There had been a sound from the corridor, coming toward her from the left. Someone whistling. A woman. It sounded like one of the housekeepers. Could they really have the staff continue to clean the damn ship while people were being held hostage? Maybe even being killed? She supposed they could. This was, as Stoke had told her when they were boarding, a “tight ship.”
And these “housekeepers,” as they called themselves, didn’t look much like housekeepers. The majority of them were young, mid-twenties, blonde, and all uniformly beautiful. Ukrainians, mostly, the ones she’d talked to, but there were pretty girls of every race, creed, and color aboard. All trained to walk and talk the same, pretty much indistinguishable. The Stepford Maids, she called them.

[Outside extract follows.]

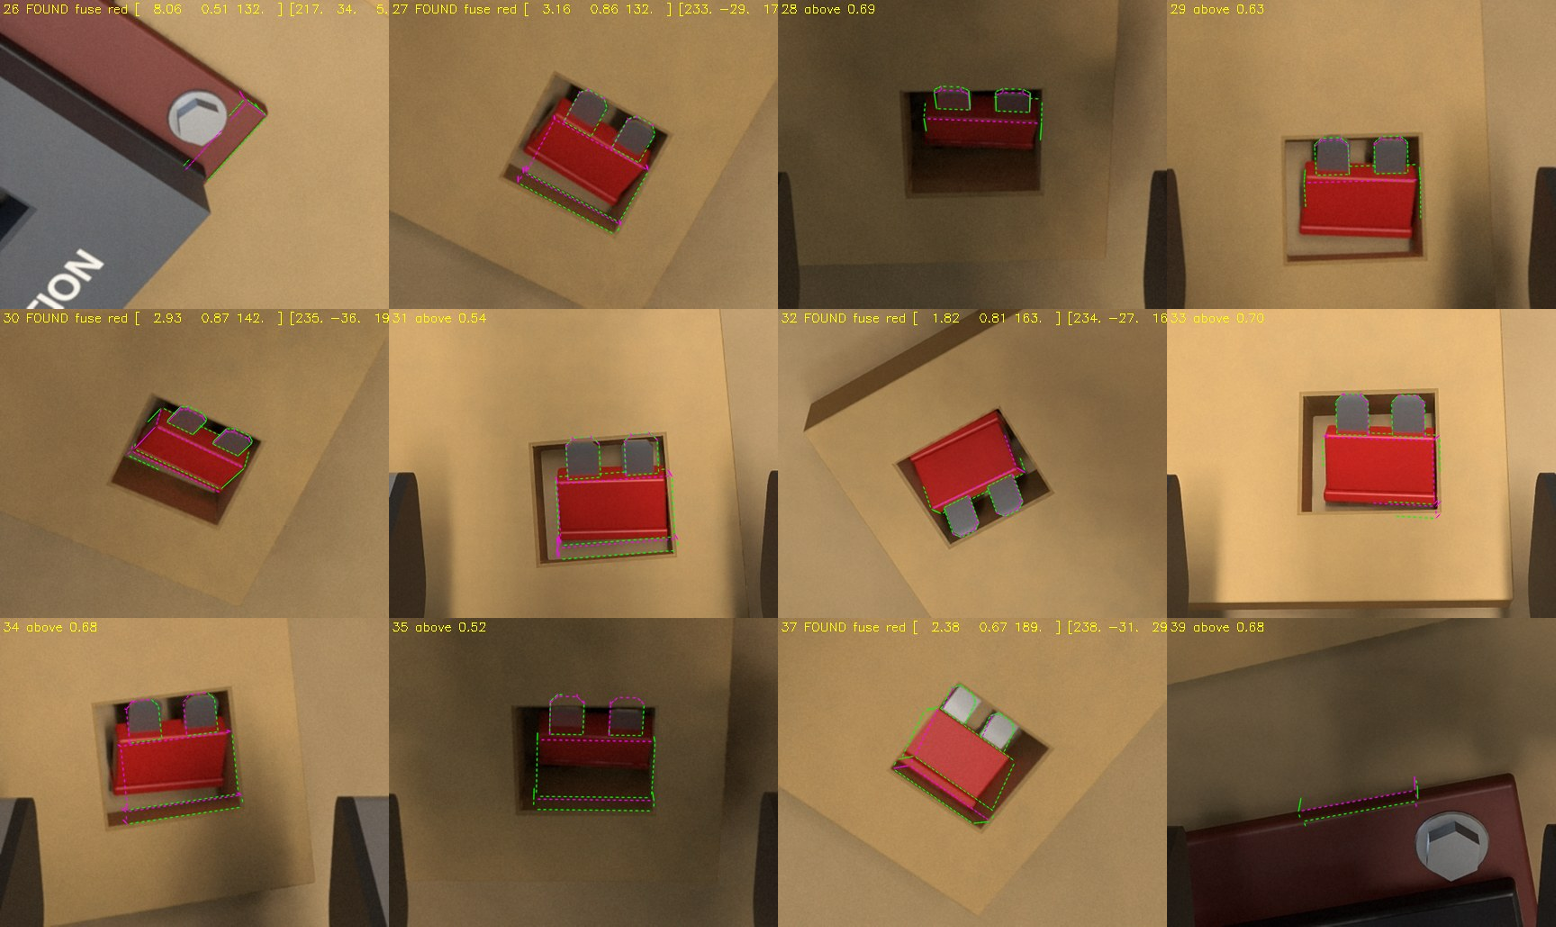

It was some high-class form of white slavery, she supposed. Dirt-poor girls from small towns, desperate to get out. Horrible but not nearly as bad as what happened to thousands of other girls like them around the world. These women were the lucky ones; the unlucky ones got sold.
She put her ear to the door. The whistling woman was just passing by. Fancha pulled the gun from her waistband, opened the door silently, and stepped out into the hall.
“Excuse me?” she said, approaching the woman from behind. The housekeeper stopped, but before she could turn around, Fancha had brought the butt of the gun down on top of the woman’s head, swinging it just as hard as she could. She crumpled to the floor, out like a light.
Fancha bent and grabbed her under the armpits, quickly dragging her back inside her stateroom. She shut the door and locked it. She stared down at the unconscious woman, breathing hard, unable to believe she’d done this to her. She grabbed her wrist and felt for a pulse. Strong. But wait just a minute. This woman was wearing a uniform. Black satin, with a frilly white apron and a frilly white cap. The size wasn’t perfect, but it was close enough.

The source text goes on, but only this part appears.